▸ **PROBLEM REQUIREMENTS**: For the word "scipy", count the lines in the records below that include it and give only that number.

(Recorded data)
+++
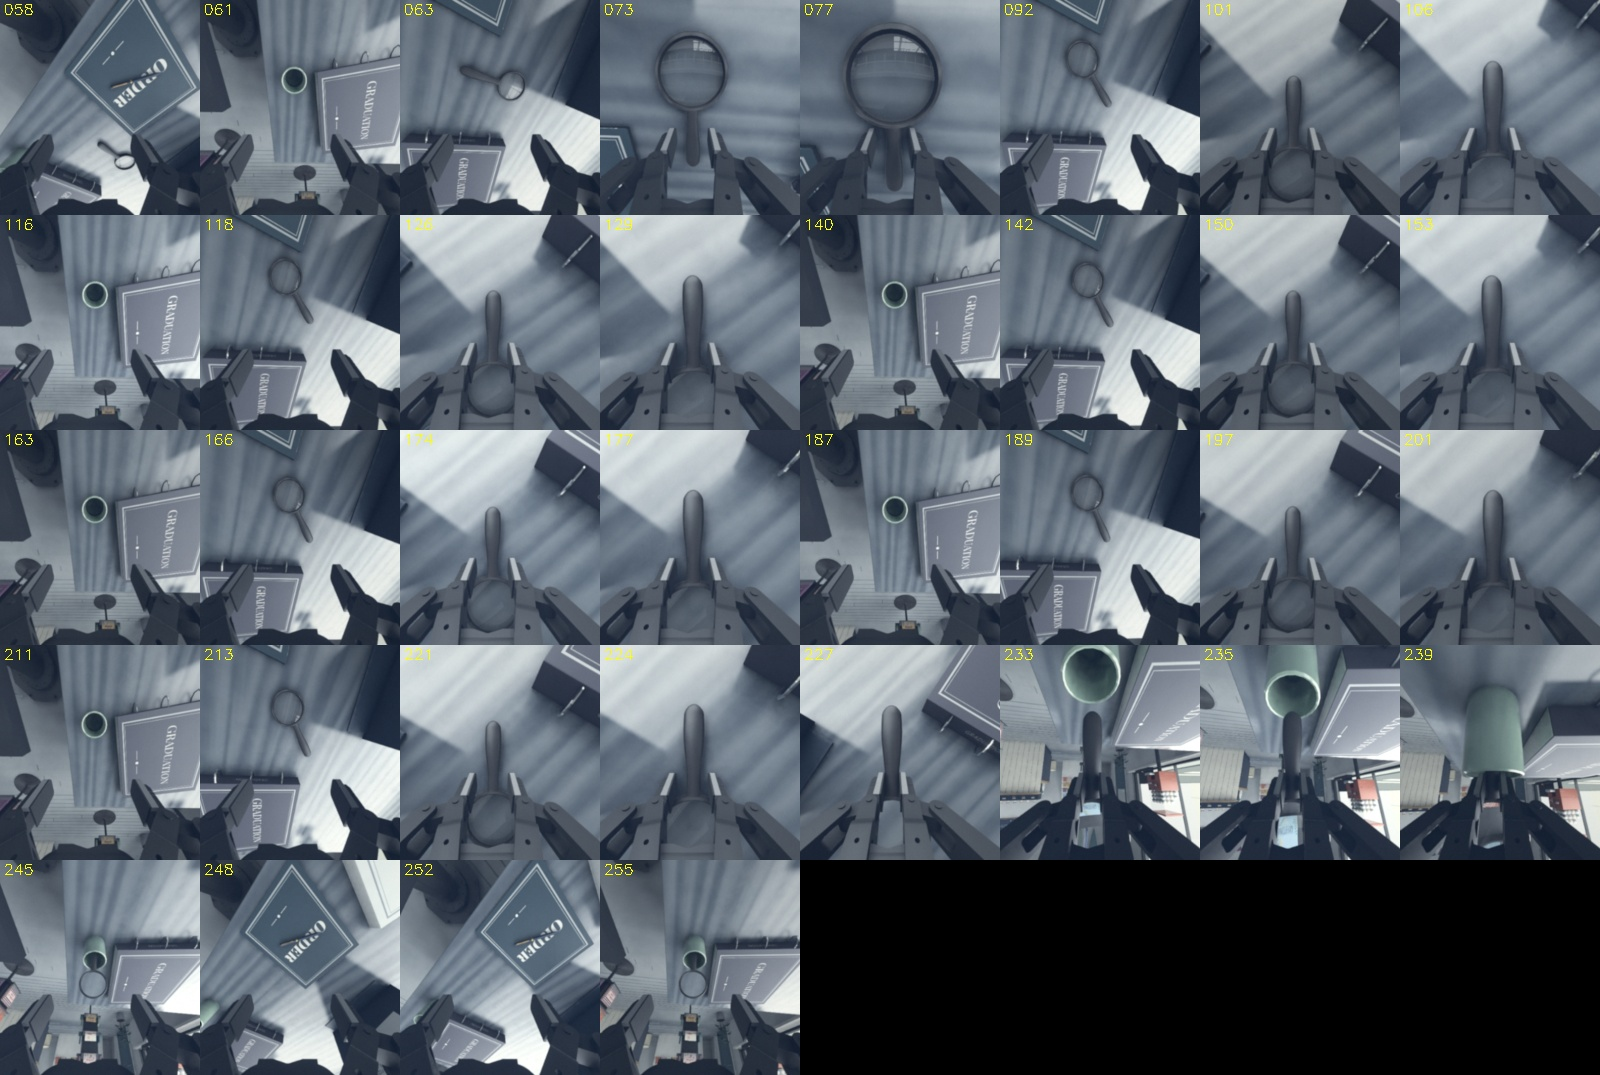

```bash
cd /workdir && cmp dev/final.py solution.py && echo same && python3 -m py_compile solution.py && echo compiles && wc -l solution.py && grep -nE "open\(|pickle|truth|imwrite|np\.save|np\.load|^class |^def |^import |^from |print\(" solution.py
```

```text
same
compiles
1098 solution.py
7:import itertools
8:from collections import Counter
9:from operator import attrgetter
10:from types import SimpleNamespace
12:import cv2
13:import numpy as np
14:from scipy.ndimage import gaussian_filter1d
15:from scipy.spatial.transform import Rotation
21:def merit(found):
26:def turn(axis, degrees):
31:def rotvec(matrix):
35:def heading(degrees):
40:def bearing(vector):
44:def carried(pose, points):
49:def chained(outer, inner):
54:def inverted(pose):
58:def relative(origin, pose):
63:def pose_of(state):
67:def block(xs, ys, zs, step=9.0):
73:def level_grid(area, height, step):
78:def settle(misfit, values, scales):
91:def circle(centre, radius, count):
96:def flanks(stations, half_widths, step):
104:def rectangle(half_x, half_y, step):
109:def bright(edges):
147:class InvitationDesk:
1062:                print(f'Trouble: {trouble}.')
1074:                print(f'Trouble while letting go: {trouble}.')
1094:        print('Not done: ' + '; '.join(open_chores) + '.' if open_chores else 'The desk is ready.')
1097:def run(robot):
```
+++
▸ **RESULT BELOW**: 2